With this in mind, it makes sense that Frost’s speaker (reflective of all other people of a time where most people shared the same beliefs) would subscribe to the narrative that a good life story has a happy ending, because the predominantly Christian population of America held strongly to the belief that good people enjoyed happy lives. So they wrote themself a happy ending to satisfy expectations for a “good” life story, thus convincing the listener that their life was good.
But instead of trying to convince this listener that their life was good and therefore they were a good person, why didn’t the speaker answer honestly that their life was mediocre and that they felt uncertain about their choices?
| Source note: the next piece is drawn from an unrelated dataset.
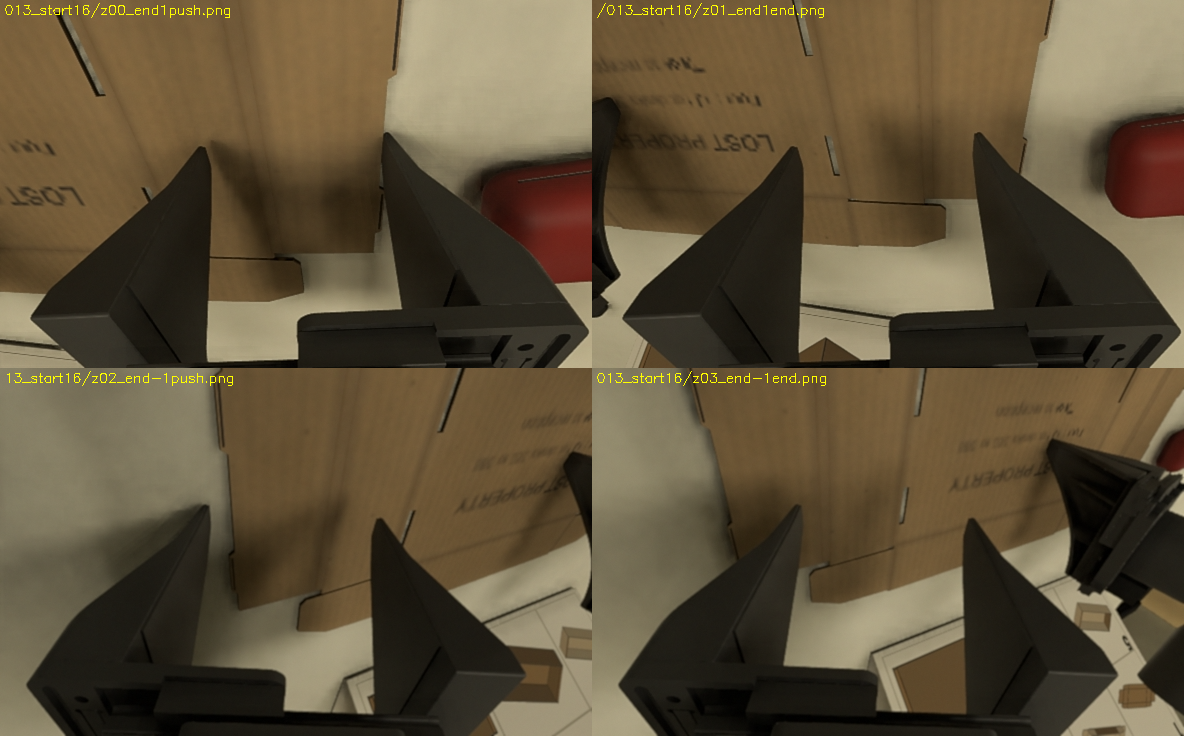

We as readers of the poem know that, but why is the speaker afraid of spreading this knowledge through their face-to-face social interactions in the future, when they’re telling these stories to people they connect with? I think the answer lies in the fear of judgment from others, which we are taught to expect in American society. We are still taught that if we follow the rules of working hard, being kind to others, and having a healthy fear of authority, we will be granted happiness, and therefore have a good life. The speaker fears the judgment that is more unspoken: if you don’t have a good life, you mustn’t have followed the rules, and therefore deserve strife and a difficult life.
Though the ideals that the life a person lives is totally deserved based on how well they followed the rules is entirely untrue, it still affects the way we think about our own lives and life stories. Take the speaker for example. They were obviously afraid to include regrets and uncertainty in the story he would tell later, which is why they tell us that later (with a sigh), they will say they took “the [road] less traveled by” (19), and owe their life to it.Â
However, because he wrote a poem in which the speaker plans to tell a dishonest story about his life in the future, I wonder what that implies about twentieth-century American culture, which has resulted in the twenty-first century culture we currently take part in. I wonder how many Americans are still very much like Frost’s speaker, socially anxious because we have been taught to fear others’ judgment, and therefore revising the way we socialize with one another to avoid being socially ostracized. Resulting in an American life of social dishonesty. Perhaps next week, I shall continue to elaborate on these ideas.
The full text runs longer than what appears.